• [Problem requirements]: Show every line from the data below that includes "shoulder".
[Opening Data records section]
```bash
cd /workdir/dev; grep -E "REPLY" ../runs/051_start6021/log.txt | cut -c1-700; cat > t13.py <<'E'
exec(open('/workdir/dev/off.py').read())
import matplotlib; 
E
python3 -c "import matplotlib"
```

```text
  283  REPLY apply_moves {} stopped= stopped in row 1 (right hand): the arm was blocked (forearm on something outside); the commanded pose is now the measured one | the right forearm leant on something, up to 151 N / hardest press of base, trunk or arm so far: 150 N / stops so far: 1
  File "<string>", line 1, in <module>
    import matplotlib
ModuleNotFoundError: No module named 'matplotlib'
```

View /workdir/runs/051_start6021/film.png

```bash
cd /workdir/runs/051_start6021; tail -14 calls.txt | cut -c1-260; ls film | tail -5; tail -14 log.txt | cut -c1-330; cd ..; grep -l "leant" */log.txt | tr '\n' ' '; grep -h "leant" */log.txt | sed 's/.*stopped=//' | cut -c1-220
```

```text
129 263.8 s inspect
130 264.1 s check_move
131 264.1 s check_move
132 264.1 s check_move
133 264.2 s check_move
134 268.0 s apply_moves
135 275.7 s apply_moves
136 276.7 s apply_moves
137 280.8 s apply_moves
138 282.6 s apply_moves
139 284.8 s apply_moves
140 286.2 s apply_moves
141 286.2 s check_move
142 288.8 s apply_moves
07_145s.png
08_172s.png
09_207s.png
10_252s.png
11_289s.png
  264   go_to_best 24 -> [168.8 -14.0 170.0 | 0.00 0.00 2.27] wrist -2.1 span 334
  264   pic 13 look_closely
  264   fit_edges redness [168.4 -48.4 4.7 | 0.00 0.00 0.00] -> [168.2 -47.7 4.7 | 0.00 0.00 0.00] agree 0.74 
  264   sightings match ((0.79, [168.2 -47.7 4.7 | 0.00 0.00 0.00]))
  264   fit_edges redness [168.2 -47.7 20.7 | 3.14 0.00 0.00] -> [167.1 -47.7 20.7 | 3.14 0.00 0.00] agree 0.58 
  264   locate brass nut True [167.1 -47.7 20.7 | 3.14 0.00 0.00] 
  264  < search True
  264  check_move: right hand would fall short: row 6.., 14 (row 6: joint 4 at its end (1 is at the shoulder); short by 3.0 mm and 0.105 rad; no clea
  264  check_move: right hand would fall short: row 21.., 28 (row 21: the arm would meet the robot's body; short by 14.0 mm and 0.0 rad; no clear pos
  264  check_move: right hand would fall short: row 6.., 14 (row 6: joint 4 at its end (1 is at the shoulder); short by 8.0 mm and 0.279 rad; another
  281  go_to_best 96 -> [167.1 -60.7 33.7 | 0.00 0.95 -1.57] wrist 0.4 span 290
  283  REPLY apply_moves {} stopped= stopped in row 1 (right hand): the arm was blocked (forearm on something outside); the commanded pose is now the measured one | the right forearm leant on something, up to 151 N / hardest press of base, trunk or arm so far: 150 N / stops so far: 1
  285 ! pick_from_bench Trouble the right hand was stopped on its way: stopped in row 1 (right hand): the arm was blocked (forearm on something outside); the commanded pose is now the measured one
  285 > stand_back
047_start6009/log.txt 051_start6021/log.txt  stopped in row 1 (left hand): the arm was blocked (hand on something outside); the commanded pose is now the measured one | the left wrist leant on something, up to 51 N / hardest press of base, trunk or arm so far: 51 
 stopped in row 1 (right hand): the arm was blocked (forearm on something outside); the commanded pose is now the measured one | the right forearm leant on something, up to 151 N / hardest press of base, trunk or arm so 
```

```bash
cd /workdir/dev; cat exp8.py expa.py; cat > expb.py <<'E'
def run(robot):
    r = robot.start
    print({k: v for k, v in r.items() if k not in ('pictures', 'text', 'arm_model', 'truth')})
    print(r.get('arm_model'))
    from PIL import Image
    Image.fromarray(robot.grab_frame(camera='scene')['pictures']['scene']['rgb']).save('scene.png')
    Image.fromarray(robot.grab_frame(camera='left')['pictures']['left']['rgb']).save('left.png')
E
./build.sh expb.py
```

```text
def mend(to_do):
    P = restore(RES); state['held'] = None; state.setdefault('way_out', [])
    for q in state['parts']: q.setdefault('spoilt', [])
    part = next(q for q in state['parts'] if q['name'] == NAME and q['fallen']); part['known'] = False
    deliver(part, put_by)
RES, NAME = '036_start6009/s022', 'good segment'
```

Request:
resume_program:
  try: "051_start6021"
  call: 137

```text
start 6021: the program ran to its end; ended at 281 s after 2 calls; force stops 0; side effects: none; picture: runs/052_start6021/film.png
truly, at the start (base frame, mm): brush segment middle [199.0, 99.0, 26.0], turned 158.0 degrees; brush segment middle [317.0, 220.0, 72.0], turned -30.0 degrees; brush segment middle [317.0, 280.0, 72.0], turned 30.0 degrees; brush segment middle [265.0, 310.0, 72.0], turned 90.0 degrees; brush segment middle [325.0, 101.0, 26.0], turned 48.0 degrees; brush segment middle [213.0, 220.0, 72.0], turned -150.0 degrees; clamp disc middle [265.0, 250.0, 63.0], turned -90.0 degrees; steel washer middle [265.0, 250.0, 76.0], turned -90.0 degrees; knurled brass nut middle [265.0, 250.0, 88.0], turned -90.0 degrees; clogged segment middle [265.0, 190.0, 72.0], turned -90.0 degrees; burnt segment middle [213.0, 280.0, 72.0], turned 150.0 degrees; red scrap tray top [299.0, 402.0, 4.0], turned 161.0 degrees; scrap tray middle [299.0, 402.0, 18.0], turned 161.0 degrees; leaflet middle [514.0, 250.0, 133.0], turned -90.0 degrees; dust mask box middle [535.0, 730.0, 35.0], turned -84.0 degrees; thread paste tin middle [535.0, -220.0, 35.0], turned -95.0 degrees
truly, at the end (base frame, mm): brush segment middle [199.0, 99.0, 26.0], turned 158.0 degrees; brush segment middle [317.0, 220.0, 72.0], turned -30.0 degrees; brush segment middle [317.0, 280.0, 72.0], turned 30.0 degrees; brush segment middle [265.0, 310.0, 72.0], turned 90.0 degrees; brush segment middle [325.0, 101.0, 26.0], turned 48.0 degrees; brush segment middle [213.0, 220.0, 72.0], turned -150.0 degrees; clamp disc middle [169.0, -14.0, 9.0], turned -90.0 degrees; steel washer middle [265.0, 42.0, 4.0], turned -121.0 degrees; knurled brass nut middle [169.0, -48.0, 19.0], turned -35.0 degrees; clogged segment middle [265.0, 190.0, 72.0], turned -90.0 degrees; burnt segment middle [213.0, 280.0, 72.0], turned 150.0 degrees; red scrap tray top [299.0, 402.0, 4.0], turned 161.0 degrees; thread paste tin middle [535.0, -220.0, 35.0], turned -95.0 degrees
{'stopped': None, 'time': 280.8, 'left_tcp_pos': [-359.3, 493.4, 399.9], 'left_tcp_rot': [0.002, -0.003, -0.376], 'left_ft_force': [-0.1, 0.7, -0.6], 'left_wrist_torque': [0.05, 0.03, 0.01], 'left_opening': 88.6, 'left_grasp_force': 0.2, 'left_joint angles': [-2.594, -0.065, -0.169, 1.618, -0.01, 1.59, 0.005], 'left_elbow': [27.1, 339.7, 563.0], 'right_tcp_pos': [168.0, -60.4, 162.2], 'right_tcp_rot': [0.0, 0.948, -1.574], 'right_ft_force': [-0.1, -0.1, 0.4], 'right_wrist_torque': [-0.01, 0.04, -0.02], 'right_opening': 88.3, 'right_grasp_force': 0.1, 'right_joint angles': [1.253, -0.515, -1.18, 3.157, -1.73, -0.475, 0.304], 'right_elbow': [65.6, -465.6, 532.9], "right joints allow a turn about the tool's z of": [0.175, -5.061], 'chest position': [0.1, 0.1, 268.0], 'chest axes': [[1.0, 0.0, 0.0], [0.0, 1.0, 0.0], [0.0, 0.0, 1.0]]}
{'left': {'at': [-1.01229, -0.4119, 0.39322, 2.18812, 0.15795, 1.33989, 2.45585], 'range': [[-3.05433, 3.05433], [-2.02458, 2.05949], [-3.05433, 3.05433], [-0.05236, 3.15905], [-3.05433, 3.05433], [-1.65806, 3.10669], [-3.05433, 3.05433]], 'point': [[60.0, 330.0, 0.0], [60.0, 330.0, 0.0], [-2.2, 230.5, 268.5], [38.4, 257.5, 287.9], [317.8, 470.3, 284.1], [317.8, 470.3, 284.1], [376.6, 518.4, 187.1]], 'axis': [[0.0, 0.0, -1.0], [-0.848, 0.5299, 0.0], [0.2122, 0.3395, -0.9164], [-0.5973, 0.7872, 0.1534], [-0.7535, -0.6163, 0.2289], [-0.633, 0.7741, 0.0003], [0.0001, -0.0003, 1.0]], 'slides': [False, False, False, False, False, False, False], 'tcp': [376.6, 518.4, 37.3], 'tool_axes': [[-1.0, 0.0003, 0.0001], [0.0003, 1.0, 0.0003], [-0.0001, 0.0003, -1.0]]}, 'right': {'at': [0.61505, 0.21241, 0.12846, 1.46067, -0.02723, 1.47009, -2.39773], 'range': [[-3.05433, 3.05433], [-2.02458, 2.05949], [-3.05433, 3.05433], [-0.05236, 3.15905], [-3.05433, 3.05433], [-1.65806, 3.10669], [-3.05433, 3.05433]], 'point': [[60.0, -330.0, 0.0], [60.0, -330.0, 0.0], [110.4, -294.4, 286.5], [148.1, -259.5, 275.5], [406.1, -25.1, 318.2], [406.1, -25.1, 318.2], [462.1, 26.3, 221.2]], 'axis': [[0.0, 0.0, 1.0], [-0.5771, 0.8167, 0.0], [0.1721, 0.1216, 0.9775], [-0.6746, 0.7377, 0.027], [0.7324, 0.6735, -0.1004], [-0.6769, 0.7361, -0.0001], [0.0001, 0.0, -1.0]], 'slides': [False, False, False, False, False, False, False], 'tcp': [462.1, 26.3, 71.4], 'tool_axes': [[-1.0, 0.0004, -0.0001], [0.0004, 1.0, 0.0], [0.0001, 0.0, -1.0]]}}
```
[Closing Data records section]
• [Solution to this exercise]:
  264  check_move: right hand would fall short: row 6.., 14 (row 6: joint 4 at its end (1 is at the shoulder); short by 3.0 mm and 0.105 rad; no clea
  264  check_move: right hand would fall short: row 6.., 14 (row 6: joint 4 at its end (1 is at the shoulder); short by 8.0 mm and 0.279 rad; another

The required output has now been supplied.